Jack Wenlock is a Railway Gosling, resulting from one of the bizarre eugenics studies that were popular during and after World War I.

He is the last survivor of a group of orphans who were stamped at birth with the picture of a train engine and raised to consider the Great Western Railway as their own family. By the end of 1947, the railway family was to be destroyed by nationalization, and most Goslings died and disappeared; some developed mental illnesses, and others were disgraced.

Jack is counting the days until what he knew as home disappears- but then a young woman walks into his office, and everything changes. The best side is the author’s love for the Great Western Railway. The author captures vividly the emotional intensity that the railways have held for some people, even giving some part to the young Doctor Beeching, a true hater of the railways, and climaxing with a list of more than 2000 stations that Doctor Beeching advised closing in his report.

In contrast to the Aberystwyth novels, where most players are shown in aspic, this series has much more significant development and growth. This is a tale of lost innocence – at first, Wenlock believes that the government and the powerful are compassionate benefactors. Still, he eventually realizes they take a brutal “end justifies the means” stance. Simultaneously, he evolves from being emotionally immature to knowing love for the first time. The authors add some information in the interleaved sections from the ‘1931 Gosling Annual,’ mainly the ‘Answers to Readers’ Letters,’ where we are never shown what was written. Still, the responses show that most readers wished to create chaos and murder.
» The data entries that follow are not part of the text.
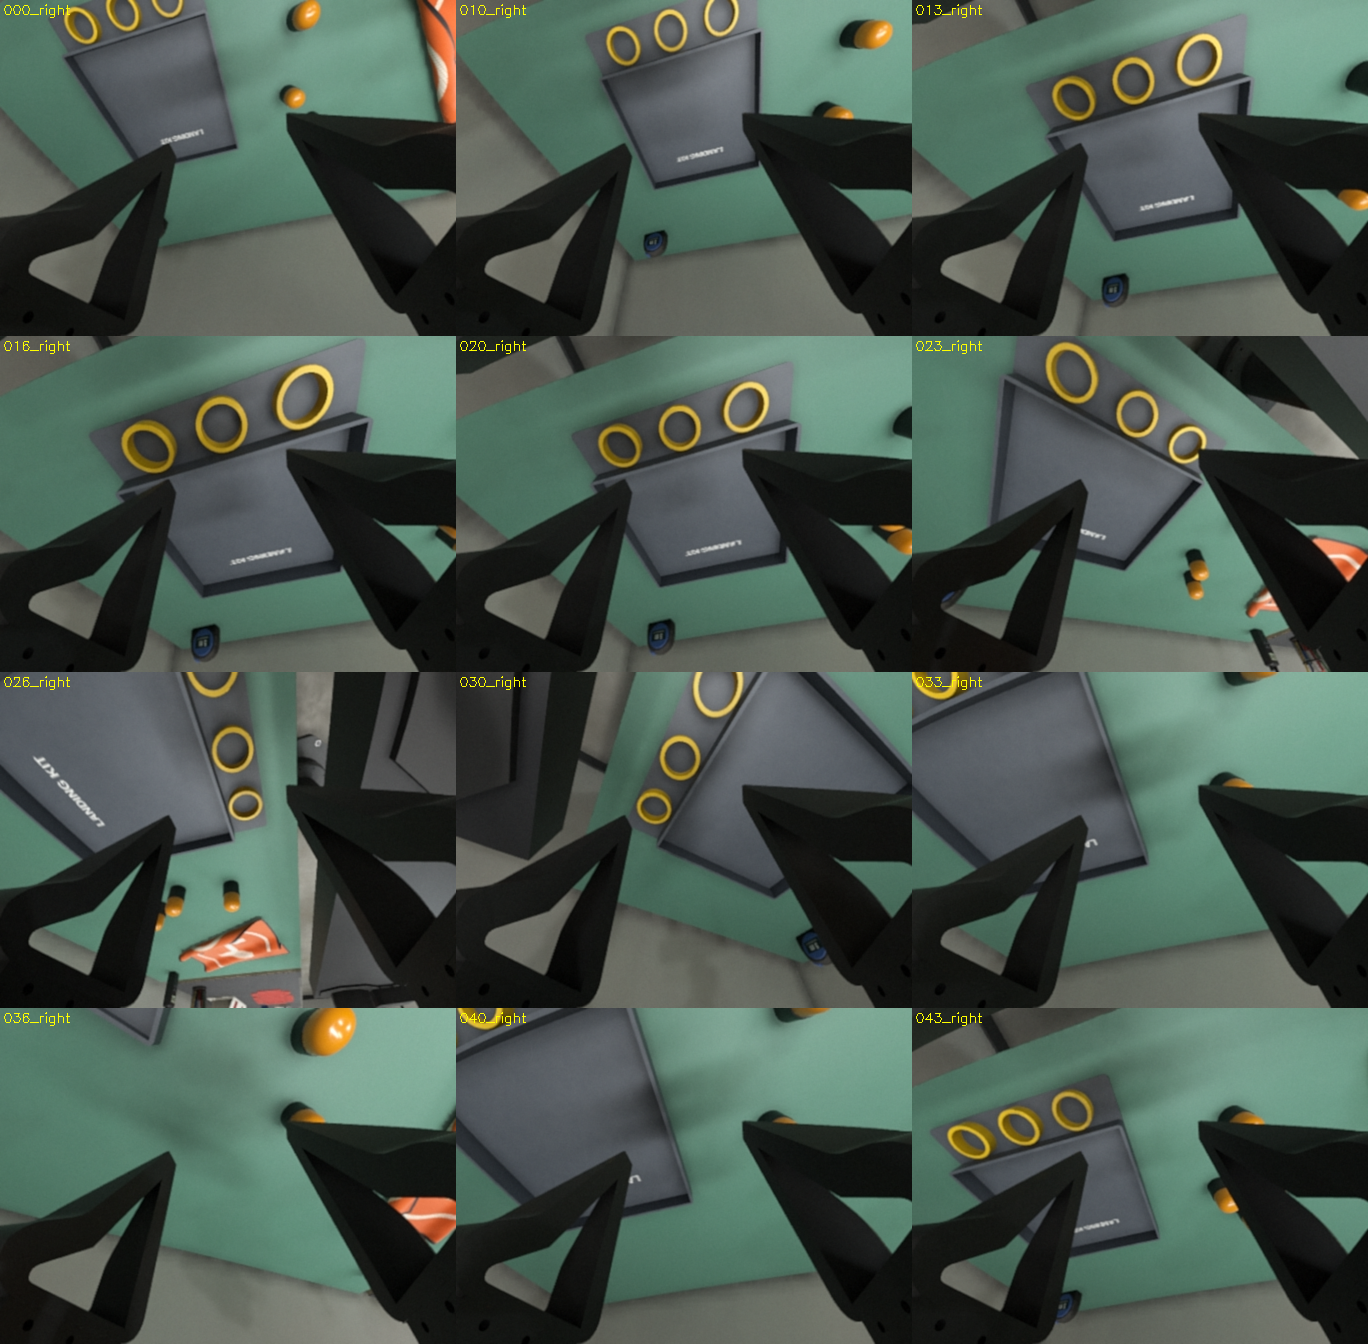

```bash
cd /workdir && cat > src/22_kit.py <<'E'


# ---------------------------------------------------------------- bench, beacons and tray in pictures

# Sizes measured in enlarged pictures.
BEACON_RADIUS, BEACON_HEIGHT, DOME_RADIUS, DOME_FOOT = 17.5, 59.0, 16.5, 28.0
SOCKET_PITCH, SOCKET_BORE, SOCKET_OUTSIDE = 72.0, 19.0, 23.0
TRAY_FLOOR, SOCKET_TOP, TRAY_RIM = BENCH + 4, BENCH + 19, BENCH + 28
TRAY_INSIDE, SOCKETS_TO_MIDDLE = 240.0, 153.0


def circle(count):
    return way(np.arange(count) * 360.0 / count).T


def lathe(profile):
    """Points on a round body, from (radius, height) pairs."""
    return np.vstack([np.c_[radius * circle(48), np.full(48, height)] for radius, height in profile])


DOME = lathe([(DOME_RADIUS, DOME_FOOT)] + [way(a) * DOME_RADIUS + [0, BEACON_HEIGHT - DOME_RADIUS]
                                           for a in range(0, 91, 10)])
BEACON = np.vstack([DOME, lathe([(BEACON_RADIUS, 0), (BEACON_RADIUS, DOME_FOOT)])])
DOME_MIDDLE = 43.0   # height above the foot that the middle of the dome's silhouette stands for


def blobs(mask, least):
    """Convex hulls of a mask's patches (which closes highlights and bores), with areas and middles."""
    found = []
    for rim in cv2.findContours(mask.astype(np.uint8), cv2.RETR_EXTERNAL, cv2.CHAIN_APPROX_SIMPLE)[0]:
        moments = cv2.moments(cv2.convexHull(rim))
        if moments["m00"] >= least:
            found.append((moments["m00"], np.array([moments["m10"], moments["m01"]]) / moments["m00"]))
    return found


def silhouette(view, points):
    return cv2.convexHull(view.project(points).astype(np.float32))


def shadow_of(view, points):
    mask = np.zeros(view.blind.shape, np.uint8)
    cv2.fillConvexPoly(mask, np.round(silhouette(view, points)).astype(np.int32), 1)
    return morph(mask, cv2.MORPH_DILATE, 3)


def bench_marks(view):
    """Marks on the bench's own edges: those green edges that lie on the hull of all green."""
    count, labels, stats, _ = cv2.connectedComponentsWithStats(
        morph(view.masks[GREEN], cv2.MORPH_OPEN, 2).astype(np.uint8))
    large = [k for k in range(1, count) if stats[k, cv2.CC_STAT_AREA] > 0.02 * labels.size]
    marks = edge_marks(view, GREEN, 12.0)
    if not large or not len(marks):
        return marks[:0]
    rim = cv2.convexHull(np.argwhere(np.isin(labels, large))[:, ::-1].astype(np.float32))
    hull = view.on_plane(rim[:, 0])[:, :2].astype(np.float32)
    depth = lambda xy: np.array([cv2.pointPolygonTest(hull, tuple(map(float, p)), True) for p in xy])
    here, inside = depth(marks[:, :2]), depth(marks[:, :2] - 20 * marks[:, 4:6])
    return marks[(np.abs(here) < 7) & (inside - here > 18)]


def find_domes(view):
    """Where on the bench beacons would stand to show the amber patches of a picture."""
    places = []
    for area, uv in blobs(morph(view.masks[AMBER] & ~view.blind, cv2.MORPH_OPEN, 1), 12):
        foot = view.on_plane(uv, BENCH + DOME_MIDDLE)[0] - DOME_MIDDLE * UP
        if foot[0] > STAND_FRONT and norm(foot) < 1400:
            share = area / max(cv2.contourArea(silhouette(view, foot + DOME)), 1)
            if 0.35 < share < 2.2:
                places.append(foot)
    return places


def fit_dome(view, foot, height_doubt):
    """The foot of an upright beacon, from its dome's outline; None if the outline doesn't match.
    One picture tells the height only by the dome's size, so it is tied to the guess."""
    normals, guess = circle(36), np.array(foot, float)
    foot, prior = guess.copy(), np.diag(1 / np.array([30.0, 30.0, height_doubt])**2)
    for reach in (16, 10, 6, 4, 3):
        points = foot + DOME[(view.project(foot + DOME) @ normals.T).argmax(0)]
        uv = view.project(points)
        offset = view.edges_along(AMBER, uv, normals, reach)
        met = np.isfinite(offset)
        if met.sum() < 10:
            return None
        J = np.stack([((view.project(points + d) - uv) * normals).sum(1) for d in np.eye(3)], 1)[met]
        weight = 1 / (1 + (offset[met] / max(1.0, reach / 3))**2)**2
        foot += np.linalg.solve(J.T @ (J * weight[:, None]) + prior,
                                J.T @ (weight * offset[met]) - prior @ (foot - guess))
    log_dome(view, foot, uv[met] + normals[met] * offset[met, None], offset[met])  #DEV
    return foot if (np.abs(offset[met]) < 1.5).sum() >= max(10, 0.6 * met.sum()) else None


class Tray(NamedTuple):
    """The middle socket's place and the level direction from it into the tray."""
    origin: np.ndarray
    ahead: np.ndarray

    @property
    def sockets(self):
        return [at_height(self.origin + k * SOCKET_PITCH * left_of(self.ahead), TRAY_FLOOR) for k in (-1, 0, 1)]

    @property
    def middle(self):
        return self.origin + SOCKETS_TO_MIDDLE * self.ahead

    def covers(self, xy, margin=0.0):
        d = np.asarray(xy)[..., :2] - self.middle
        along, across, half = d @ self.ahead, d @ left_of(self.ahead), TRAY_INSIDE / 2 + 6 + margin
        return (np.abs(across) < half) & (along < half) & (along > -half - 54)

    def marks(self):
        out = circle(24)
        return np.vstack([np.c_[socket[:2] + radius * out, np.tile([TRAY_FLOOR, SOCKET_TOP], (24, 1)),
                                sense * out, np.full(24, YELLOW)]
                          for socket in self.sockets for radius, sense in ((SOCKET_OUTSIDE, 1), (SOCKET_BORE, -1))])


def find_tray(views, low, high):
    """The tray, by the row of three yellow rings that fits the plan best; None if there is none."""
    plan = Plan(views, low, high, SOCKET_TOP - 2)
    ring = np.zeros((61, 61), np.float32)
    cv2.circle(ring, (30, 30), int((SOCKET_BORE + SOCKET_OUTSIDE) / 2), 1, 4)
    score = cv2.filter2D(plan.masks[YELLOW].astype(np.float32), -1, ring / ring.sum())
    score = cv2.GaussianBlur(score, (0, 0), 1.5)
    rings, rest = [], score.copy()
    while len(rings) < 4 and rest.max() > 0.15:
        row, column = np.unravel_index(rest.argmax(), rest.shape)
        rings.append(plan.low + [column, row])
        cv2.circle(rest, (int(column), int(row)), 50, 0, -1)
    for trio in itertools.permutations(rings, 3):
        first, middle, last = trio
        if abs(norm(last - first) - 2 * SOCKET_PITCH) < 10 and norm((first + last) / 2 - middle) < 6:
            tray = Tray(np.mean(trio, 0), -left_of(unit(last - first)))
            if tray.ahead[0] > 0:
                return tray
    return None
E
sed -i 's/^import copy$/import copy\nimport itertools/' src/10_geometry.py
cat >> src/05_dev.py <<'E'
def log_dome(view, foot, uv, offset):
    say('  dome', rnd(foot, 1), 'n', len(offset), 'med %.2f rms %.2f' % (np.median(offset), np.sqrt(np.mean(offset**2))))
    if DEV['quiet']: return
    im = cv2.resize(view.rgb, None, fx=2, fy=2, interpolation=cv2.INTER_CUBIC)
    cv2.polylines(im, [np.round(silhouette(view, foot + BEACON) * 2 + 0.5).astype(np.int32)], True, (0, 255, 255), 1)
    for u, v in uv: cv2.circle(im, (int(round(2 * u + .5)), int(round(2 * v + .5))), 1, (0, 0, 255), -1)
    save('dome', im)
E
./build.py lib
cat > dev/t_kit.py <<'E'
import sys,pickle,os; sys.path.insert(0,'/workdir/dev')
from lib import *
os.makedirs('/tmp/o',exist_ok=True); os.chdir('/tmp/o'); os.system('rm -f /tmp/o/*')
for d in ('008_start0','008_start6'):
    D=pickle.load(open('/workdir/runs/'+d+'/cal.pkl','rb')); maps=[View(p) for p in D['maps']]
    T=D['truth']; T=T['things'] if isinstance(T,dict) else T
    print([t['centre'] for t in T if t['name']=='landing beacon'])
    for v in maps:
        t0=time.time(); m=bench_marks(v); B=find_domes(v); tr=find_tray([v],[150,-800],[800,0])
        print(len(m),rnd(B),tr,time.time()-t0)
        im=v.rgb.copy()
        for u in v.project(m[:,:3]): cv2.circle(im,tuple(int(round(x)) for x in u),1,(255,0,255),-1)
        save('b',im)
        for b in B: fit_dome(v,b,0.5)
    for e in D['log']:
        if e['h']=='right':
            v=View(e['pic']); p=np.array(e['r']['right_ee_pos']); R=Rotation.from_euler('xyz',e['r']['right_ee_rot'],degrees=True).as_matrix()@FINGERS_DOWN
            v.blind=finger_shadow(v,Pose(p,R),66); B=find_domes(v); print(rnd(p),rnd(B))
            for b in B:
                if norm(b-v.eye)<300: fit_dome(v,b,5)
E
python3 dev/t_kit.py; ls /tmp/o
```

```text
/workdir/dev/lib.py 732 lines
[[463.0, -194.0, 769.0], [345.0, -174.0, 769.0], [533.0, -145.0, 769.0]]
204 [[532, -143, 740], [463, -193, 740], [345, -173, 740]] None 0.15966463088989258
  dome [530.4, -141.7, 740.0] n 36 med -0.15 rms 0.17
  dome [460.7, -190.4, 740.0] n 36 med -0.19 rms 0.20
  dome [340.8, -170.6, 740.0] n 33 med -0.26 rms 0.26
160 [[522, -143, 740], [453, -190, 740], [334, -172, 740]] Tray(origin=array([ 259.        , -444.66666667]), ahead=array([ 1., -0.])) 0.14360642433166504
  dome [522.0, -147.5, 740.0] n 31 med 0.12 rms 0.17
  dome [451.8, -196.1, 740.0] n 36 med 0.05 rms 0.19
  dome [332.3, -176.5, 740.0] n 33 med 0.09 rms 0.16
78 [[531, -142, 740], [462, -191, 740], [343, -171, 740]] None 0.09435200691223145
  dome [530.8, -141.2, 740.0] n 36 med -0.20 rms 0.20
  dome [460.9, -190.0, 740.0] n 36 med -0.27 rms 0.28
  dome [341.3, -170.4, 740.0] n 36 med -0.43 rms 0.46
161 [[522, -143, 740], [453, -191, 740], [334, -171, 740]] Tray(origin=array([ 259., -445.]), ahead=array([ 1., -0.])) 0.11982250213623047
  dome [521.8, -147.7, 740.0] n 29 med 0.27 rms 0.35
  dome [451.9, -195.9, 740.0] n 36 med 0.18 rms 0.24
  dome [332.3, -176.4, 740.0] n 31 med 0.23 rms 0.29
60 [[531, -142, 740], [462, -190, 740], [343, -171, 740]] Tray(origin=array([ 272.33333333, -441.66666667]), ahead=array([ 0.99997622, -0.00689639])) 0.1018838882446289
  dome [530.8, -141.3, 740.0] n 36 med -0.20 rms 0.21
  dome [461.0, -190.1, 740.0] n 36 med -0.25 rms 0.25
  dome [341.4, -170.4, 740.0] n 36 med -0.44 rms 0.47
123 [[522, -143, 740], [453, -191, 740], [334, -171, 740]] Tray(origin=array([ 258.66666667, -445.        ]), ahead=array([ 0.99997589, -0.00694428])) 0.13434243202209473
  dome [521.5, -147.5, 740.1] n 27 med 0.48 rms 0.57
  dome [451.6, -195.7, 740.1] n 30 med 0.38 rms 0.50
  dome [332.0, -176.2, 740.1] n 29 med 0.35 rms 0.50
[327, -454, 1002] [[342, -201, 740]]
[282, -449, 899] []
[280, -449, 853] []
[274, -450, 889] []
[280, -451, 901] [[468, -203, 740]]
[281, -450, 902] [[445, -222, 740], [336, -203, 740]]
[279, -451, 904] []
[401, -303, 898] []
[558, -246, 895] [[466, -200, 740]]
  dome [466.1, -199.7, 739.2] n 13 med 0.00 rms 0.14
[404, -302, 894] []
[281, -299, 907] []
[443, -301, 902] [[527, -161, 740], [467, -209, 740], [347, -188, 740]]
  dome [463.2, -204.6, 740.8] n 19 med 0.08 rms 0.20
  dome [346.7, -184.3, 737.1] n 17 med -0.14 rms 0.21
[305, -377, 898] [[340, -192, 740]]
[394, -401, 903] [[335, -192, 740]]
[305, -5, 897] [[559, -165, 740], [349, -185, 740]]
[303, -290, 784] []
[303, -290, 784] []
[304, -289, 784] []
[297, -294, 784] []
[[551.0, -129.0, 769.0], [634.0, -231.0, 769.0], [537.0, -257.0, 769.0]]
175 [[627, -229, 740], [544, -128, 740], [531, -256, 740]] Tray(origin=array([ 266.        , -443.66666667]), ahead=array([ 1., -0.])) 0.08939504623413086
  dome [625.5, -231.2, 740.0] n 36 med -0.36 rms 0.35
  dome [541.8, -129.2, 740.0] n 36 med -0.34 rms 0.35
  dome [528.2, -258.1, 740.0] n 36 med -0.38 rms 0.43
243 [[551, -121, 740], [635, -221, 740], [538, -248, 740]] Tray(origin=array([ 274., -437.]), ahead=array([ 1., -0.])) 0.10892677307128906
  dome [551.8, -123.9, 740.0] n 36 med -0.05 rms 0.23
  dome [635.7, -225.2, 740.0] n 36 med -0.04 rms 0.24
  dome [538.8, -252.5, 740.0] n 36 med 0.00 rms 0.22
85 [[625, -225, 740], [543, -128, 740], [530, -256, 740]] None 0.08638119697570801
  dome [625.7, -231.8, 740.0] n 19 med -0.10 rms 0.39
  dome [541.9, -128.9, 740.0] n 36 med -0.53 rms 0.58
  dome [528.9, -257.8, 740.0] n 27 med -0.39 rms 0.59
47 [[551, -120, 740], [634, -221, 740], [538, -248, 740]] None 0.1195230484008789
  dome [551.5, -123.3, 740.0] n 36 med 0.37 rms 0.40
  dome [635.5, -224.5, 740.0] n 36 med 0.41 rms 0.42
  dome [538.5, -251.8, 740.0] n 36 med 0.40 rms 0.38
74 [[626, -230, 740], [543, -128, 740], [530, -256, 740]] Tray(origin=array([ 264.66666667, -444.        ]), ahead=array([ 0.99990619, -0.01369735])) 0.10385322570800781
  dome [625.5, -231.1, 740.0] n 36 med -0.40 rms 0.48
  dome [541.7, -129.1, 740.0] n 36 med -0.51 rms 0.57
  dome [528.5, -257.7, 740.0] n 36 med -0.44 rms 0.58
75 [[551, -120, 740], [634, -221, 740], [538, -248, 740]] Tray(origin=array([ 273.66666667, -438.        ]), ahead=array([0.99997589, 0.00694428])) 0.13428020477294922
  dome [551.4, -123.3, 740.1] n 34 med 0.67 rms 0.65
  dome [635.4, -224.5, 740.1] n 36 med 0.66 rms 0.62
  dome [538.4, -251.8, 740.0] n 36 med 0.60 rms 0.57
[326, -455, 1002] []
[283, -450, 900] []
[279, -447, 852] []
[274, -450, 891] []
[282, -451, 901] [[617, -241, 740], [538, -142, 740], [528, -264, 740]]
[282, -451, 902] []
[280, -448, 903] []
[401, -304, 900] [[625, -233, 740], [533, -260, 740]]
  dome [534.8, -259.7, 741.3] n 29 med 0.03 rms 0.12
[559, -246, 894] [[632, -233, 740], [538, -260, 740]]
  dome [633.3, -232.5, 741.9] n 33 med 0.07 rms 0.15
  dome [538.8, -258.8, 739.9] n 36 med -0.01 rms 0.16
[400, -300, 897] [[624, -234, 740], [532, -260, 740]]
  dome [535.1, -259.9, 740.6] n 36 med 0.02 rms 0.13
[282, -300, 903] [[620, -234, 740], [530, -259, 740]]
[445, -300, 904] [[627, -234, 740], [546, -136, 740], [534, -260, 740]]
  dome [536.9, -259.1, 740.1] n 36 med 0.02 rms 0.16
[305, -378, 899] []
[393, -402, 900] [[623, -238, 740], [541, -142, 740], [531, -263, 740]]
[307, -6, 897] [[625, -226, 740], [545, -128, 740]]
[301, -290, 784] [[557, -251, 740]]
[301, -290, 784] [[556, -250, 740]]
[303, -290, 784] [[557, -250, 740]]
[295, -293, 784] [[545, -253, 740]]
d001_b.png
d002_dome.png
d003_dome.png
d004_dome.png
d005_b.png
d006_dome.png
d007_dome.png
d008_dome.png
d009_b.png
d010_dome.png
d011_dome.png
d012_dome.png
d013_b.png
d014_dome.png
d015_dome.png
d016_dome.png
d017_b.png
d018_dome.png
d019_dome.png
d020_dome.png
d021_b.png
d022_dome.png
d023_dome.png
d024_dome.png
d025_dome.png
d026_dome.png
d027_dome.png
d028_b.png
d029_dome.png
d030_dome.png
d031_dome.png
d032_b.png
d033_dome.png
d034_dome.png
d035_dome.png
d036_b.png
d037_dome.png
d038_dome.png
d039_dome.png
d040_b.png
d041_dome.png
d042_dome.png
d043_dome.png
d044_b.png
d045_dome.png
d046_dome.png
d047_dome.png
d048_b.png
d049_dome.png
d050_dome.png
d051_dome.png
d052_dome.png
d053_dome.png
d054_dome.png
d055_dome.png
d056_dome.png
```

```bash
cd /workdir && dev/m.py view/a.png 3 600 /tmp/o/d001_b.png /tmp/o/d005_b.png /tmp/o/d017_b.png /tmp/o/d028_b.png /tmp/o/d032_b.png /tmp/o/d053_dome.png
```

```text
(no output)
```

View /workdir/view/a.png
In some ways, the Jack Wenlock, Railway series debut novel is a story with a closer attachment to reality than Malcolm Pryce’s previous books and with stronger character development. Overall, The Case of the Hail Mary Celeste constitutes an intricate, eccentric, sophisticated, and intriguing blend of history, farce, gumshoe fiction, curiously moving love tale, and political censure. It is hilarious, tragic, emotional, nostalgic, and romantic. Malcolm Pryce writes beautifully, with added warmth and humanity, explaining in the language of a period often characterized by propaganda.